Existence of conformal mapping between two regions

Question

Let $\Omega$ be a simply connected nonempty open subset of $\mathbb{C}$ such that $0\notin \Omega$. Show that there is a holomorphic bijection $\phi:\Omega \to \Omega'$ where $\Omega' \subset \mathbb{D}$ is simply connected nonempty open set.

Notice: Do NOT use Riemann mapping theorem.

Of course this is trivial by Riemann mapping theorem, but how can I show the existence without using that theorem? I guess this has something to do with complex logarithm since $\Omega$ is simply connected and $0 \notin \Omega$. Does anyone have ideas?
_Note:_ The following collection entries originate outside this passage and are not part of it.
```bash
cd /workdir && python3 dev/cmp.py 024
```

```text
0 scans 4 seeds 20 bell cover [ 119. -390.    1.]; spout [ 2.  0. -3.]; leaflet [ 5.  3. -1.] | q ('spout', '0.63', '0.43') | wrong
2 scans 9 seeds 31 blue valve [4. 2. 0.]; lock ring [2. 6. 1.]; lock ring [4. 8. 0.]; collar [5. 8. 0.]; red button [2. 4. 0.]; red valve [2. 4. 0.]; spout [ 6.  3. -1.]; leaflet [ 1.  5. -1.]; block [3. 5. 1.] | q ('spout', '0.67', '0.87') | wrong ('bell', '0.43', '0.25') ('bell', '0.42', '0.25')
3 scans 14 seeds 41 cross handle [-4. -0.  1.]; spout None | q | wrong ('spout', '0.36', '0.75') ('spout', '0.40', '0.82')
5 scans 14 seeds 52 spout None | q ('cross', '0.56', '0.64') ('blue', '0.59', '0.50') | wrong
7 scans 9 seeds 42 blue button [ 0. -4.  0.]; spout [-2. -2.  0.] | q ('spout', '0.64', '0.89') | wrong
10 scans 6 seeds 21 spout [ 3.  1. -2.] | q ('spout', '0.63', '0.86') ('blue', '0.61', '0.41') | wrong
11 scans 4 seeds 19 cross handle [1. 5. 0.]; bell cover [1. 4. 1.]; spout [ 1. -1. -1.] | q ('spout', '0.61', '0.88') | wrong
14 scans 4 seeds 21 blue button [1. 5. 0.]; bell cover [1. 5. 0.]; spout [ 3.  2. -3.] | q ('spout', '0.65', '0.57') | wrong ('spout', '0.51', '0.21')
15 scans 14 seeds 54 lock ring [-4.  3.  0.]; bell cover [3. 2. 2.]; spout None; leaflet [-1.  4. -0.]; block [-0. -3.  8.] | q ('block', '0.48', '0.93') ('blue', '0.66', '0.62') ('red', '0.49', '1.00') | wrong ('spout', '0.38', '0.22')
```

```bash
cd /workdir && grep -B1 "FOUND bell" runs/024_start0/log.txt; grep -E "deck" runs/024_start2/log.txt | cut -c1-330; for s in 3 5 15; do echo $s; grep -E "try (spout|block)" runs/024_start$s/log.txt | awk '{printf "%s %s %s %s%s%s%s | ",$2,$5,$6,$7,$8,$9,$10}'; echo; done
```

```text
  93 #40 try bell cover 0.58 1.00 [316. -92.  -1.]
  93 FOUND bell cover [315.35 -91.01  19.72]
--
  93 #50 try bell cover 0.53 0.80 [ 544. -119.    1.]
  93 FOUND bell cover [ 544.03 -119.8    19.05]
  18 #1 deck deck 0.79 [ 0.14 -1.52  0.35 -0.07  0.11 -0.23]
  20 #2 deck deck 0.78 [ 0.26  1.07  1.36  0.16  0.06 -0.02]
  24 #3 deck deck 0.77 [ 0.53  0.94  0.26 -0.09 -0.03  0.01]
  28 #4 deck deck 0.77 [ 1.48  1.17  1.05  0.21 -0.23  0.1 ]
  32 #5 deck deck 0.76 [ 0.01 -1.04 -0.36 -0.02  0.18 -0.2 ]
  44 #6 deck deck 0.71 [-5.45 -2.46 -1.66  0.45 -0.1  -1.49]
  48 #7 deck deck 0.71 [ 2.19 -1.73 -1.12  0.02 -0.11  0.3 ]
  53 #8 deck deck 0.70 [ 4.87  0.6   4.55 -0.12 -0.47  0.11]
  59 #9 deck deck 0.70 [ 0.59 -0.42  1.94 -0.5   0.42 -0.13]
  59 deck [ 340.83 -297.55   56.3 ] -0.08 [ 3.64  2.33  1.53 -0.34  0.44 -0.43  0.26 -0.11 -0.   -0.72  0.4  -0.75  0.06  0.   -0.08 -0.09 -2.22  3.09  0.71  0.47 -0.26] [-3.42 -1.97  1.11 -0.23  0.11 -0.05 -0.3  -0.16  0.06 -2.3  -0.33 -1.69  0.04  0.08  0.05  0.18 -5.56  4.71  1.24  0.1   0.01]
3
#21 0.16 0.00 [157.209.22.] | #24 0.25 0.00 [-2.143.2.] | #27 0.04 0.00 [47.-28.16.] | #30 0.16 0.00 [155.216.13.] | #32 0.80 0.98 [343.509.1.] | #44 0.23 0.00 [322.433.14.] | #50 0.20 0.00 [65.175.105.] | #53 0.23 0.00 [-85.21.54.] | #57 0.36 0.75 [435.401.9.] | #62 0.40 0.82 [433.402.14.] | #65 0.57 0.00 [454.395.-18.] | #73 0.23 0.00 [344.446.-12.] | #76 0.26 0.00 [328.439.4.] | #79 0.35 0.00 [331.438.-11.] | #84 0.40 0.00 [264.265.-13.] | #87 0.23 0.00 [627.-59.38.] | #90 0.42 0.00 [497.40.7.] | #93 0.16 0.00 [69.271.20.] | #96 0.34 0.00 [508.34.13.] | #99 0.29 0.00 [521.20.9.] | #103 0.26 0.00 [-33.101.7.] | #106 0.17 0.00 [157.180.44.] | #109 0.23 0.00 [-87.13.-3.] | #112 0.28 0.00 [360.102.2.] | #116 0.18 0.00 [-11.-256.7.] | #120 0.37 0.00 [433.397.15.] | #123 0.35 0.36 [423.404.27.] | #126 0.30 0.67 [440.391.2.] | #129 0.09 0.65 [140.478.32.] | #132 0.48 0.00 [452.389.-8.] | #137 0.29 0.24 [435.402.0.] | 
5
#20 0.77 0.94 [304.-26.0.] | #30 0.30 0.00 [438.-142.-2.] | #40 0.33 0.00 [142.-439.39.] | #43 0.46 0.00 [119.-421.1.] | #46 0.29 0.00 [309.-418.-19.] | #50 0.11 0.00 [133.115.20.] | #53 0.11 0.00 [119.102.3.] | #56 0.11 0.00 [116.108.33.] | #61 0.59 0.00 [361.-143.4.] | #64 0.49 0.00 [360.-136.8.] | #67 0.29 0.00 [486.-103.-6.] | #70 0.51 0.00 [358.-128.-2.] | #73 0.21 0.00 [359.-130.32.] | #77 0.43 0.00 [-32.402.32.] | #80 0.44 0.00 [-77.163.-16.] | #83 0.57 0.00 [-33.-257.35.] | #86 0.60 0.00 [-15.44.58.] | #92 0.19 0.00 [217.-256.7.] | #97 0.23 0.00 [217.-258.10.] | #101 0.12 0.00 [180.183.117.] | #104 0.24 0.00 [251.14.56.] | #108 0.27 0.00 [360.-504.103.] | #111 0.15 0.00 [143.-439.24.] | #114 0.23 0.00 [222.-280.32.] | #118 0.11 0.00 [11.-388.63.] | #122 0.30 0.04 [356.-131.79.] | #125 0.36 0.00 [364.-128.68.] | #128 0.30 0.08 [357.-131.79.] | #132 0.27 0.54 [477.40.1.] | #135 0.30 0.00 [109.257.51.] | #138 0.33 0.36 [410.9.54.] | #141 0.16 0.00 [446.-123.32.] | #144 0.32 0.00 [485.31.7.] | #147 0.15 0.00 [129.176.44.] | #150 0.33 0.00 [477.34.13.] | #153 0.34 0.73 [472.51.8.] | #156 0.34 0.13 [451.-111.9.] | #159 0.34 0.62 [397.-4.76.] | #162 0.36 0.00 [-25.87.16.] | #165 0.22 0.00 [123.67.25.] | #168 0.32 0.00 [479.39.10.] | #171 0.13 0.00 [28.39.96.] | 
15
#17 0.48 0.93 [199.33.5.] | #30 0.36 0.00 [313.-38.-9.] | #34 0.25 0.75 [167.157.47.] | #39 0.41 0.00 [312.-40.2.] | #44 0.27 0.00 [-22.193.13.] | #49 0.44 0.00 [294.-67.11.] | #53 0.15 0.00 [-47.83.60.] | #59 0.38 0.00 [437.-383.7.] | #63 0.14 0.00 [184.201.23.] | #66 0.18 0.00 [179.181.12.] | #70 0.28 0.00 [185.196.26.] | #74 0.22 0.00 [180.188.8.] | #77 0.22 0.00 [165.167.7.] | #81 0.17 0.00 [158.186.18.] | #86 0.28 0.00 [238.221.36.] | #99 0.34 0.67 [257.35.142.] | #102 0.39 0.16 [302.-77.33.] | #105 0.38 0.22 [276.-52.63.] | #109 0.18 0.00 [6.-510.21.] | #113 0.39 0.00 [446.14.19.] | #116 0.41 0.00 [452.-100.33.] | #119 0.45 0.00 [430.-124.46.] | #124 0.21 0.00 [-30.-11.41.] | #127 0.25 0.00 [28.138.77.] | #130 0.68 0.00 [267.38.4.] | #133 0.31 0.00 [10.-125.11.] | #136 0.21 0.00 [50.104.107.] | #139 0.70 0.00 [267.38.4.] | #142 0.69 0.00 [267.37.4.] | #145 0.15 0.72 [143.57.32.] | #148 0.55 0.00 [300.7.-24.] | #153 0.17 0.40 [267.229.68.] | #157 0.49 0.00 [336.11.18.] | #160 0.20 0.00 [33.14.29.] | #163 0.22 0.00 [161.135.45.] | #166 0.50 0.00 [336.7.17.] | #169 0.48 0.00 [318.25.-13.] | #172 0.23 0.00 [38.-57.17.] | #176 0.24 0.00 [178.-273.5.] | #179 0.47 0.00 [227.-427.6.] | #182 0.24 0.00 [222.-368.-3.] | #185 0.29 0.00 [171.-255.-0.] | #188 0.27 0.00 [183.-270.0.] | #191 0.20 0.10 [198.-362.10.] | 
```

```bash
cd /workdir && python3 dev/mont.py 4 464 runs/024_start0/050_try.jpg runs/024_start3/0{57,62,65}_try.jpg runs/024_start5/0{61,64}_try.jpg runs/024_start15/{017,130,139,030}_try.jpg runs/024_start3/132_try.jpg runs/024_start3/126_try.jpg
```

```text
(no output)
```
Any hints or advices will help a lot!

Answer 1

You can proceed as follows:

• There exists a holomorphic logarithm on $\Omega$, i.e. a holomorphic function $L: \Omega \to \Bbb C$ such that $e^{L(z)} = z$ for all $z \in \Omega$.
• $h(z) = e^{\frac 12 L(z)}$ is a holomorphic square root on $\Omega$, i.e. $h(z)^2 = z$ for all $z \in \Omega$.
• Let $U = h(\Omega)$. Then $w \in U \Longrightarrow -w \not\in U$.
• Choose any disk $\overline{B_r(w_0)}\subset U$. Then $\overline{B_r(-w_0)} \cap U = \emptyset$, so that $\vert h(z) + w_0 \vert > r$ for all $z \in \Omega$.
• $\phi(z) = \dfrac{r}{h(z)+w_0}$ is injective and $\phi(\Omega) \subset \Bbb D$.

(This is essentially the first part of the proof of the Riemann mapping theorem in “Ahlfors, Lars V. Complex Analysis: An Introduction to the Theory of Analytic Functions of One Complex Variable”.)